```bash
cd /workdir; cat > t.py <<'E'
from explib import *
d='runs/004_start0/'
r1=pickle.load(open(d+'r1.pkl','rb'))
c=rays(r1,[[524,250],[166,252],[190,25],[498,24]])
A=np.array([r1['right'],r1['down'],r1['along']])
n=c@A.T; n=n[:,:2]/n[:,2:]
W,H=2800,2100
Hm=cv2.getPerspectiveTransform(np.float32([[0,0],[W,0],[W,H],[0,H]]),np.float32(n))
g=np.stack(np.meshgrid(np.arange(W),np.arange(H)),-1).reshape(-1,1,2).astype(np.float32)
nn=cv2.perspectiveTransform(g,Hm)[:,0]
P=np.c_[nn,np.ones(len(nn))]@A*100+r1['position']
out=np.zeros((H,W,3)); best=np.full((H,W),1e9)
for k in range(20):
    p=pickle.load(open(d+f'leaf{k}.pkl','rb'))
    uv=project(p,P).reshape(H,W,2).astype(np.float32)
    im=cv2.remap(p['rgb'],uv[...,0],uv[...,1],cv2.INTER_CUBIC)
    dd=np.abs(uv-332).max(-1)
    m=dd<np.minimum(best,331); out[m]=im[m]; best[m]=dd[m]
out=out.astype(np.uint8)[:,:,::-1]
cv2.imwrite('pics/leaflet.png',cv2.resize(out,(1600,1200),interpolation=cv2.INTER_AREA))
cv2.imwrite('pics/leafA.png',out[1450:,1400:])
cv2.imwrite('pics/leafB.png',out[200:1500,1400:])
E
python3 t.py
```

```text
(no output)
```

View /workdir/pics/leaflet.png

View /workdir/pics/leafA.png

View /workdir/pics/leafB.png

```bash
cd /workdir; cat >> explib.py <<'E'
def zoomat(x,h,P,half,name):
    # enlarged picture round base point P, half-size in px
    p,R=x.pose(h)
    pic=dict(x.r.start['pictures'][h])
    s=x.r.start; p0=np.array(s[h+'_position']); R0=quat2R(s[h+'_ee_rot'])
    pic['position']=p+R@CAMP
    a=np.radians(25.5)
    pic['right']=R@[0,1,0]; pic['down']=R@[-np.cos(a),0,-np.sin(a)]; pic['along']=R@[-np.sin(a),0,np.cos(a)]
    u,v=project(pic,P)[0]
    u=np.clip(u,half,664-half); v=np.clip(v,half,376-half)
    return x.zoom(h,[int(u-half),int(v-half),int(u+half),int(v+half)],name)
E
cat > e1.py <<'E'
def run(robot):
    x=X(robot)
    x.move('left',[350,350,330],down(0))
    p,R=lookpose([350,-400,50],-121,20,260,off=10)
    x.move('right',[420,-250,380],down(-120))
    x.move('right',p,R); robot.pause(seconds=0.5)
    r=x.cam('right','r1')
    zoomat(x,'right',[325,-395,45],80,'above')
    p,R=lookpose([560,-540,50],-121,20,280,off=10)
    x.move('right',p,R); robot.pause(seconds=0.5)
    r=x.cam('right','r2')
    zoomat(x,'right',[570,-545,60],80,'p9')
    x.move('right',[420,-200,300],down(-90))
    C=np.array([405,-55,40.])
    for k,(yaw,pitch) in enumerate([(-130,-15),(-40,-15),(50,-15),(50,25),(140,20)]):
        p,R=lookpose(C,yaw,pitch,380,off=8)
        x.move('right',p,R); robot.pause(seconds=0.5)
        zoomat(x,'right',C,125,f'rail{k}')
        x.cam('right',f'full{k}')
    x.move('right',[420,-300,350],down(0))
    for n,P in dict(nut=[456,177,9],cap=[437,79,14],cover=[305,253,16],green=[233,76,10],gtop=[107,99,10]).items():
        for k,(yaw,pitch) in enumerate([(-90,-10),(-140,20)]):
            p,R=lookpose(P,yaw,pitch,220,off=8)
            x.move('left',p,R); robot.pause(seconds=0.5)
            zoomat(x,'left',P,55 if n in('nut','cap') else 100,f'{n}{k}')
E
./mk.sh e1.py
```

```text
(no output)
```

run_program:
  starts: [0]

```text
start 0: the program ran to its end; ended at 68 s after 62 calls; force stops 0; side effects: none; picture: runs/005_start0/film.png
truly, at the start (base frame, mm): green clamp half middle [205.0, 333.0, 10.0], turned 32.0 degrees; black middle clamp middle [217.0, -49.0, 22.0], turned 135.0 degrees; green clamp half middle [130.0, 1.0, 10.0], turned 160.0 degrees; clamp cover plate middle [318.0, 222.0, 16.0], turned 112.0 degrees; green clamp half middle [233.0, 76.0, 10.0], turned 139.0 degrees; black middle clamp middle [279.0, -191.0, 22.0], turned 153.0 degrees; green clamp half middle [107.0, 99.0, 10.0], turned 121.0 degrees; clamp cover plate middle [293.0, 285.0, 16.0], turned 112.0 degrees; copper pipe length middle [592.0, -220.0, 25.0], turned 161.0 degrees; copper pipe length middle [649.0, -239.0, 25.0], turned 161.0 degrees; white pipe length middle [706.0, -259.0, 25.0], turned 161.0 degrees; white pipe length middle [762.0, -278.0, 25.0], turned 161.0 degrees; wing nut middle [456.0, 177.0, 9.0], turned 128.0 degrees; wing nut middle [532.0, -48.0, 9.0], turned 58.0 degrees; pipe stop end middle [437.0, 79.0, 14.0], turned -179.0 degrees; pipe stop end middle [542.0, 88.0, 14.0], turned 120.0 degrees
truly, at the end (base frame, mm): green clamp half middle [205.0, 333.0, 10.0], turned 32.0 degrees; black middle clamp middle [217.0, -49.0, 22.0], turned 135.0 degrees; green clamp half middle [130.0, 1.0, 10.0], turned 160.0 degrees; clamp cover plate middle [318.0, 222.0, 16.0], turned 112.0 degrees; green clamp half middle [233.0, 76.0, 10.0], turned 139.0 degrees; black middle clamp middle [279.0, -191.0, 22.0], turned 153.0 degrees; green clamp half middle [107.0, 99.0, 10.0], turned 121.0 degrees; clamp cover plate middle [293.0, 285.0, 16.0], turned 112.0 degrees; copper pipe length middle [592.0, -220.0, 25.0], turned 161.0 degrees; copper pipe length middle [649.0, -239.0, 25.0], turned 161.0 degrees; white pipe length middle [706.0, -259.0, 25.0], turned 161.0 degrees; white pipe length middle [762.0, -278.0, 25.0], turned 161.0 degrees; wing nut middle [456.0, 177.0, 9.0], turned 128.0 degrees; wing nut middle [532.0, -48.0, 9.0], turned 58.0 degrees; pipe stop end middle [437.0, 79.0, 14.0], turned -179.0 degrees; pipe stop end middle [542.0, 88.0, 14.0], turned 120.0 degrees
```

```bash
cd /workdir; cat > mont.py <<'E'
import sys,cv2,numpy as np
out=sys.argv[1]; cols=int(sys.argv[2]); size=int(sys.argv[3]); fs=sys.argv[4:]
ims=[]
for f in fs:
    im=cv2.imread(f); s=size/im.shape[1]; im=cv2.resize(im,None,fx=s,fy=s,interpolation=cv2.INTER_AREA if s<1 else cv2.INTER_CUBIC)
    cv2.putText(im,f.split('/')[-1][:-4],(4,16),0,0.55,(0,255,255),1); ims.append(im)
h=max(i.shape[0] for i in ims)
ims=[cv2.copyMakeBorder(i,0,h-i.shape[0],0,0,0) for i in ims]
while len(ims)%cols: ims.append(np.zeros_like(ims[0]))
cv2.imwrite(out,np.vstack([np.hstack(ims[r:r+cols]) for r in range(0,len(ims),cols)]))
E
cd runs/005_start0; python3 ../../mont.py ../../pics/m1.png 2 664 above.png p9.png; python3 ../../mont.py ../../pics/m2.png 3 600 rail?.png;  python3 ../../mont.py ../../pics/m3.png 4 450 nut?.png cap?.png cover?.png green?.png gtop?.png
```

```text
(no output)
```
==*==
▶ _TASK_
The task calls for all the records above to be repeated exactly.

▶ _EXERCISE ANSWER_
```bash
cd /workdir; cat > t.py <<'E'
from explib import *
d='runs/004_start0/'
r1=pickle.load(open(d+'r1.pkl','rb'))
c=rays(r1,[[524,250],[166,252],[190,25],[498,24]])
A=np.array([r1['right'],r1['down'],r1['along']])
n=c@A.T; n=n[:,:2]/n[:,2:]
W,H=2800,2100
Hm=cv2.getPerspectiveTransform(np.float32([[0,0],[W,0],[W,H],[0,H]]),np.float32(n))
g=np.stack(np.meshgrid(np.arange(W),np.arange(H)),-1).reshape(-1,1,2).astype(np.float32)
nn=cv2.perspectiveTransform(g,Hm)[:,0]
P=np.c_[nn,np.ones(len(nn))]@A*100+r1['position']
out=np.zeros((H,W,3)); best=np.full((H,W),1e9)
for k in range(20):
    p=pickle.load(open(d+f'leaf{k}.pkl','rb'))
    uv=project(p,P).reshape(H,W,2).astype(np.float32)
    im=cv2.remap(p['rgb'],uv[...,0],uv[...,1],cv2.INTER_CUBIC)
    dd=np.abs(uv-332).max(-1)
    m=dd<np.minimum(best,331); out[m]=im[m]; best[m]=dd[m]
out=out.astype(np.uint8)[:,:,::-1]
cv2.imwrite('pics/leaflet.png',cv2.resize(out,(1600,1200),interpolation=cv2.INTER_AREA))
cv2.imwrite('pics/leafA.png',out[1450:,1400:])
cv2.imwrite('pics/leafB.png',out[200:1500,1400:])
E
python3 t.py
```

```text
(no output)
```

View /workdir/pics/leaflet.png

View /workdir/pics/leafA.png

View /workdir/pics/leafB.png

```bash
cd /workdir; cat >> explib.py <<'E'
def zoomat(x,h,P,half,name):
    # enlarged picture round base point P, half-size in px
    p,R=x.pose(h)
    pic=dict(x.r.start['pictures'][h])
    s=x.r.start; p0=np.array(s[h+'_position']); R0=quat2R(s[h+'_ee_rot'])
    pic['position']=p+R@CAMP
    a=np.radians(25.5)
    pic['right']=R@[0,1,0]; pic['down']=R@[-np.cos(a),0,-np.sin(a)]; pic['along']=R@[-np.sin(a),0,np.cos(a)]
    u,v=project(pic,P)[0]
    u=np.clip(u,half,664-half); v=np.clip(v,half,376-half)
    return x.zoom(h,[int(u-half),int(v-half),int(u+half),int(v+half)],name)
E
cat > e1.py <<'E'
def run(robot):
    x=X(robot)
    x.move('left',[350,350,330],down(0))
    p,R=lookpose([350,-400,50],-121,20,260,off=10)
    x.move('right',[420,-250,380],down(-120))
    x.move('right',p,R); robot.pause(seconds=0.5)
    r=x.cam('right','r1')
    zoomat(x,'right',[325,-395,45],80,'above')
    p,R=lookpose([560,-540,50],-121,20,280,off=10)
    x.move('right',p,R); robot.pause(seconds=0.5)
    r=x.cam('right','r2')
    zoomat(x,'right',[570,-545,60],80,'p9')
    x.move('right',[420,-200,300],down(-90))
    C=np.array([405,-55,40.])
    for k,(yaw,pitch) in enumerate([(-130,-15),(-40,-15),(50,-15),(50,25),(140,20)]):
        p,R=lookpose(C,yaw,pitch,380,off=8)
        x.move('right',p,R); robot.pause(seconds=0.5)
        zoomat(x,'right',C,125,f'rail{k}')
        x.cam('right',f'full{k}')
    x.move('right',[420,-300,350],down(0))
    for n,P in dict(nut=[456,177,9],cap=[437,79,14],cover=[305,253,16],green=[233,76,10],gtop=[107,99,10]).items():
        for k,(yaw,pitch) in enumerate([(-90,-10),(-140,20)]):
            p,R=lookpose(P,yaw,pitch,220,off=8)
            x.move('left',p,R); robot.pause(seconds=0.5)
            zoomat(x,'left',P,55 if n in('nut','cap') else 100,f'{n}{k}')
E
./mk.sh e1.py
```

```text
(no output)
```

run_program:
  starts: [0]

```text
start 0: the program ran to its end; ended at 68 s after 62 calls; force stops 0; side effects: none; picture: runs/005_start0/film.png
truly, at the start (base frame, mm): green clamp half middle [205.0, 333.0, 10.0], turned 32.0 degrees; black middle clamp middle [217.0, -49.0, 22.0], turned 135.0 degrees; green clamp half middle [130.0, 1.0, 10.0], turned 160.0 degrees; clamp cover plate middle [318.0, 222.0, 16.0], turned 112.0 degrees; green clamp half middle [233.0, 76.0, 10.0], turned 139.0 degrees; black middle clamp middle [279.0, -191.0, 22.0], turned 153.0 degrees; green clamp half middle [107.0, 99.0, 10.0], turned 121.0 degrees; clamp cover plate middle [293.0, 285.0, 16.0], turned 112.0 degrees; copper pipe length middle [592.0, -220.0, 25.0], turned 161.0 degrees; copper pipe length middle [649.0, -239.0, 25.0], turned 161.0 degrees; white pipe length middle [706.0, -259.0, 25.0], turned 161.0 degrees; white pipe length middle [762.0, -278.0, 25.0], turned 161.0 degrees; wing nut middle [456.0, 177.0, 9.0], turned 128.0 degrees; wing nut middle [532.0, -48.0, 9.0], turned 58.0 degrees; pipe stop end middle [437.0, 79.0, 14.0], turned -179.0 degrees; pipe stop end middle [542.0, 88.0, 14.0], turned 120.0 degrees
truly, at the end (base frame, mm): green clamp half middle [205.0, 333.0, 10.0], turned 32.0 degrees; black middle clamp middle [217.0, -49.0, 22.0], turned 135.0 degrees; green clamp half middle [130.0, 1.0, 10.0], turned 160.0 degrees; clamp cover plate middle [318.0, 222.0, 16.0], turned 112.0 degrees; green clamp half middle [233.0, 76.0, 10.0], turned 139.0 degrees; black middle clamp middle [279.0, -191.0, 22.0], turned 153.0 degrees; green clamp half middle [107.0, 99.0, 10.0], turned 121.0 degrees; clamp cover plate middle [293.0, 285.0, 16.0], turned 112.0 degrees; copper pipe length middle [592.0, -220.0, 25.0], turned 161.0 degrees; copper pipe length middle [649.0, -239.0, 25.0], turned 161.0 degrees; white pipe length middle [706.0, -259.0, 25.0], turned 161.0 degrees; white pipe length middle [762.0, -278.0, 25.0], turned 161.0 degrees; wing nut middle [456.0, 177.0, 9.0], turned 128.0 degrees; wing nut middle [532.0, -48.0, 9.0], turned 58.0 degrees; pipe stop end middle [437.0, 79.0, 14.0], turned -179.0 degrees; pipe stop end middle [542.0, 88.0, 14.0], turned 120.0 degrees
```

```bash
cd /workdir; cat > mont.py <<'E'
import sys,cv2,numpy as np
out=sys.argv[1]; cols=int(sys.argv[2]); size=int(sys.argv[3]); fs=sys.argv[4:]
ims=[]
for f in fs:
    im=cv2.imread(f); s=size/im.shape[1]; im=cv2.resize(im,None,fx=s,fy=s,interpolation=cv2.INTER_AREA if s<1 else cv2.INTER_CUBIC)
    cv2.putText(im,f.split('/')[-1][:-4],(4,16),0,0.55,(0,255,255),1); ims.append(im)
h=max(i.shape[0] for i in ims)
ims=[cv2.copyMakeBorder(i,0,h-i.shape[0],0,0,0) for i in ims]
while len(ims)%cols: ims.append(np.zeros_like(ims[0]))
cv2.imwrite(out,np.vstack([np.hstack(ims[r:r+cols]) for r in range(0,len(ims),cols)]))
E
cd runs/005_start0; python3 ../../mont.py ../../pics/m1.png 2 664 above.png p9.png; python3 ../../mont.py ../../pics/m2.png 3 600 rail?.png;  python3 ../../mont.py ../../pics/m3.png 4 450 nut?.png cap?.png cover?.png green?.png gtop?.png
```

```text
(no output)
```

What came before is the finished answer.